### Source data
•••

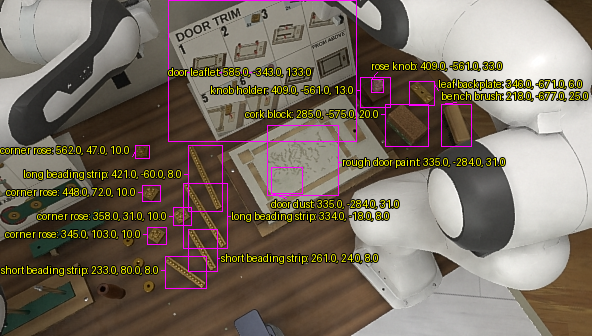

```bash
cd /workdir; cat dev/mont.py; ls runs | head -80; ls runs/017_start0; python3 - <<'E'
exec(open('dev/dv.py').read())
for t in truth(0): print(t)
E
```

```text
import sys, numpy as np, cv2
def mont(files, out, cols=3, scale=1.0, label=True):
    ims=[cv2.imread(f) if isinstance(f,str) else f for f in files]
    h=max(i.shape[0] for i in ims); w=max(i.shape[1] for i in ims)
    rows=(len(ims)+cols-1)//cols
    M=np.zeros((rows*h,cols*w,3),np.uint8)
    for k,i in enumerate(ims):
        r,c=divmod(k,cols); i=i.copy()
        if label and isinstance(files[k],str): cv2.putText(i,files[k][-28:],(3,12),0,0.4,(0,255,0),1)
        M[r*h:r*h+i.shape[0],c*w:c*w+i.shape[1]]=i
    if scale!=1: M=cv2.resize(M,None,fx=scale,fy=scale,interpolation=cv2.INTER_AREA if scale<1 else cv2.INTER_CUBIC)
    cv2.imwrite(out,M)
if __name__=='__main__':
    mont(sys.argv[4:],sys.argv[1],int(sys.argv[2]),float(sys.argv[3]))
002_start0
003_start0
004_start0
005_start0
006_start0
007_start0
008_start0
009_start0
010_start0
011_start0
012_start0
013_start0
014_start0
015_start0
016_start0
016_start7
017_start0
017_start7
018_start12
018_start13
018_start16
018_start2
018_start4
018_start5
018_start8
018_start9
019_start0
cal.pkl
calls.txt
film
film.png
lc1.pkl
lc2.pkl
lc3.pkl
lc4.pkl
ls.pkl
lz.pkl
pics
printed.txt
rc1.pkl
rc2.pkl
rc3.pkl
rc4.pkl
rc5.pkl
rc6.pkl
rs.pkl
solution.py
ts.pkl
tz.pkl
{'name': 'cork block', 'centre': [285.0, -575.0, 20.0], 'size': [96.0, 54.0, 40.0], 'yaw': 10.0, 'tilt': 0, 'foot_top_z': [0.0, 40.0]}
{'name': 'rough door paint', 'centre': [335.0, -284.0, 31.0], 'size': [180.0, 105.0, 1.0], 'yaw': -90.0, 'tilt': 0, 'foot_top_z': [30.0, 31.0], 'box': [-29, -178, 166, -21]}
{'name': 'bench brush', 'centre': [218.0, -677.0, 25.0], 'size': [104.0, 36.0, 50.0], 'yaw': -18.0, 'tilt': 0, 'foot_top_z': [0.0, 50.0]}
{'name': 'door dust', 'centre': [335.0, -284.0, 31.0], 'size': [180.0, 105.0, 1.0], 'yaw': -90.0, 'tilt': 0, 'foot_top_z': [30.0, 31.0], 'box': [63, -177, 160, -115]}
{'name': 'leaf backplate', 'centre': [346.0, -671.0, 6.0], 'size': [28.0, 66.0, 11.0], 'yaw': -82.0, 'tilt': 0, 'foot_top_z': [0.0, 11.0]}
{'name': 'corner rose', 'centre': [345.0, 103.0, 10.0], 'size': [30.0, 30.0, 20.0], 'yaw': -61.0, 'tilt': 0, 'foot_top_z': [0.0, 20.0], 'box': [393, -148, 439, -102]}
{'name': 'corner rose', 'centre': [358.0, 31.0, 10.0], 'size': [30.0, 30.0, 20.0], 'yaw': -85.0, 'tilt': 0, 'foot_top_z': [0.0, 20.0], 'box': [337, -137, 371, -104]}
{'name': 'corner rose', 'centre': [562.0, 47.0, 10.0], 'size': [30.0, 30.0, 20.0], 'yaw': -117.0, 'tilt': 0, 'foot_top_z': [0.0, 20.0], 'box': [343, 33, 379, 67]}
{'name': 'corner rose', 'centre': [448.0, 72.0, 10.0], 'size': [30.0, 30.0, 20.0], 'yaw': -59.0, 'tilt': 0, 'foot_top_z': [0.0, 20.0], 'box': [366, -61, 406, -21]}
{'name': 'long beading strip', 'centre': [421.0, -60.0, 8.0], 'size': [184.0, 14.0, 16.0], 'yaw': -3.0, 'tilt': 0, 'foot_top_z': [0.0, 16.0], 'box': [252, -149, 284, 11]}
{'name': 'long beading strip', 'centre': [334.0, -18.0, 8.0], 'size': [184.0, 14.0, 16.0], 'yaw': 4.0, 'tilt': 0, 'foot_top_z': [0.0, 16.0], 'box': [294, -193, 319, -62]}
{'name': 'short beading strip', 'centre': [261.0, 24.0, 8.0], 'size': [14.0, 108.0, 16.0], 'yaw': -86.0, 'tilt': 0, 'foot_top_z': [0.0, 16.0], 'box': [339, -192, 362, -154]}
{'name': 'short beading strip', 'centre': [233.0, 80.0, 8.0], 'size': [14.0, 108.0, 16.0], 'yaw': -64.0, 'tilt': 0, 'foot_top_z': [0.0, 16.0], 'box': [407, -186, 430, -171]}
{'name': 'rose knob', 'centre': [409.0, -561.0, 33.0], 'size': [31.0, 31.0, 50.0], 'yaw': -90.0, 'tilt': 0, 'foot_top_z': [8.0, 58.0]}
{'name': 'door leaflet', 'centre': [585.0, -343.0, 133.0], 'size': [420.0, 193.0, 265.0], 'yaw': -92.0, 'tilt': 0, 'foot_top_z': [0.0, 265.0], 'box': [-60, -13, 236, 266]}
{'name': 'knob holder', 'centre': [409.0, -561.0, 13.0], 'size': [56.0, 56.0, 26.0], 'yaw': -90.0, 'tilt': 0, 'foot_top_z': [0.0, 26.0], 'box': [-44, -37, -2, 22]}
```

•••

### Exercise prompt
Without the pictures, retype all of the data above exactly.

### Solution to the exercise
```bash
cd /workdir; cat dev/mont.py; ls runs | head -80; ls runs/017_start0; python3 - <<'E'
exec(open('dev/dv.py').read())
for t in truth(0): print(t)
E
```

```text
import sys, numpy as np, cv2
def mont(files, out, cols=3, scale=1.0, label=True):
    ims=[cv2.imread(f) if isinstance(f,str) else f for f in files]
    h=max(i.shape[0] for i in ims); w=max(i.shape[1] for i in ims)
    rows=(len(ims)+cols-1)//cols
    M=np.zeros((rows*h,cols*w,3),np.uint8)
    for k,i in enumerate(ims):
        r,c=divmod(k,cols); i=i.copy()
        if label and isinstance(files[k],str): cv2.putText(i,files[k][-28:],(3,12),0,0.4,(0,255,0),1)
        M[r*h:r*h+i.shape[0],c*w:c*w+i.shape[1]]=i
    if scale!=1: M=cv2.resize(M,None,fx=scale,fy=scale,interpolation=cv2.INTER_AREA if scale<1 else cv2.INTER_CUBIC)
    cv2.imwrite(out,M)
if __name__=='__main__':
    mont(sys.argv[4:],sys.argv[1],int(sys.argv[2]),float(sys.argv[3]))
002_start0
003_start0
004_start0
005_start0
006_start0
007_start0
008_start0
009_start0
010_start0
011_start0
012_start0
013_start0
014_start0
015_start0
016_start0
016_start7
017_start0
017_start7
018_start12
018_start13
018_start16
018_start2
018_start4
018_start5
018_start8
018_start9
019_start0
cal.pkl
calls.txt
film
film.png
lc1.pkl
lc2.pkl
lc3.pkl
lc4.pkl
ls.pkl
lz.pkl
pics
printed.txt
rc1.pkl
rc2.pkl
rc3.pkl
rc4.pkl
rc5.pkl
rc6.pkl
rs.pkl
solution.py
ts.pkl
tz.pkl
{'name': 'cork block', 'centre': [285.0, -575.0, 20.0], 'size': [96.0, 54.0, 40.0], 'yaw': 10.0, 'tilt': 0, 'foot_top_z': [0.0, 40.0]}
{'name': 'rough door paint', 'centre': [335.0, -284.0, 31.0], 'size': [180.0, 105.0, 1.0], 'yaw': -90.0, 'tilt': 0, 'foot_top_z': [30.0, 31.0], 'box': [-29, -178, 166, -21]}
{'name': 'bench brush', 'centre': [218.0, -677.0, 25.0], 'size': [104.0, 36.0, 50.0], 'yaw': -18.0, 'tilt': 0, 'foot_top_z': [0.0, 50.0]}
{'name': 'door dust', 'centre': [335.0, -284.0, 31.0], 'size': [180.0, 105.0, 1.0], 'yaw': -90.0, 'tilt': 0, 'foot_top_z': [30.0, 31.0], 'box': [63, -177, 160, -115]}
{'name': 'leaf backplate', 'centre': [346.0, -671.0, 6.0], 'size': [28.0, 66.0, 11.0], 'yaw': -82.0, 'tilt': 0, 'foot_top_z': [0.0, 11.0]}
{'name': 'corner rose', 'centre': [345.0, 103.0, 10.0], 'size': [30.0, 30.0, 20.0], 'yaw': -61.0, 'tilt': 0, 'foot_top_z': [0.0, 20.0], 'box': [393, -148, 439, -102]}
{'name': 'corner rose', 'centre': [358.0, 31.0, 10.0], 'size': [30.0, 30.0, 20.0], 'yaw': -85.0, 'tilt': 0, 'foot_top_z': [0.0, 20.0], 'box': [337, -137, 371, -104]}
{'name': 'corner rose', 'centre': [562.0, 47.0, 10.0], 'size': [30.0, 30.0, 20.0], 'yaw': -117.0, 'tilt': 0, 'foot_top_z': [0.0, 20.0], 'box': [343, 33, 379, 67]}
{'name': 'corner rose', 'centre': [448.0, 72.0, 10.0], 'size': [30.0, 30.0, 20.0], 'yaw': -59.0, 'tilt': 0, 'foot_top_z': [0.0, 20.0], 'box': [366, -61, 406, -21]}
{'name': 'long beading strip', 'centre': [421.0, -60.0, 8.0], 'size': [184.0, 14.0, 16.0], 'yaw': -3.0, 'tilt': 0, 'foot_top_z': [0.0, 16.0], 'box': [252, -149, 284, 11]}
{'name': 'long beading strip', 'centre': [334.0, -18.0, 8.0], 'size': [184.0, 14.0, 16.0], 'yaw': 4.0, 'tilt': 0, 'foot_top_z': [0.0, 16.0], 'box': [294, -193, 319, -62]}
{'name': 'short beading strip', 'centre': [261.0, 24.0, 8.0], 'size': [14.0, 108.0, 16.0], 'yaw': -86.0, 'tilt': 0, 'foot_top_z': [0.0, 16.0], 'box': [339, -192, 362, -154]}
{'name': 'short beading strip', 'centre': [233.0, 80.0, 8.0], 'size': [14.0, 108.0, 16.0], 'yaw': -64.0, 'tilt': 0, 'foot_top_z': [0.0, 16.0], 'box': [407, -186, 430, -171]}
{'name': 'rose knob', 'centre': [409.0, -561.0, 33.0], 'size': [31.0, 31.0, 50.0], 'yaw': -90.0, 'tilt': 0, 'foot_top_z': [8.0, 58.0]}
{'name': 'door leaflet', 'centre': [585.0, -343.0, 133.0], 'size': [420.0, 193.0, 265.0], 'yaw': -92.0, 'tilt': 0, 'foot_top_z': [0.0, 265.0], 'box': [-60, -13, 236, 266]}
{'name': 'knob holder', 'centre': [409.0, -561.0, 13.0], 'size': [56.0, 56.0, 26.0], 'yaw': -90.0, 'tilt': 0, 'foot_top_z': [0.0, 26.0], 'box': [-44, -37, -2, 22]}
```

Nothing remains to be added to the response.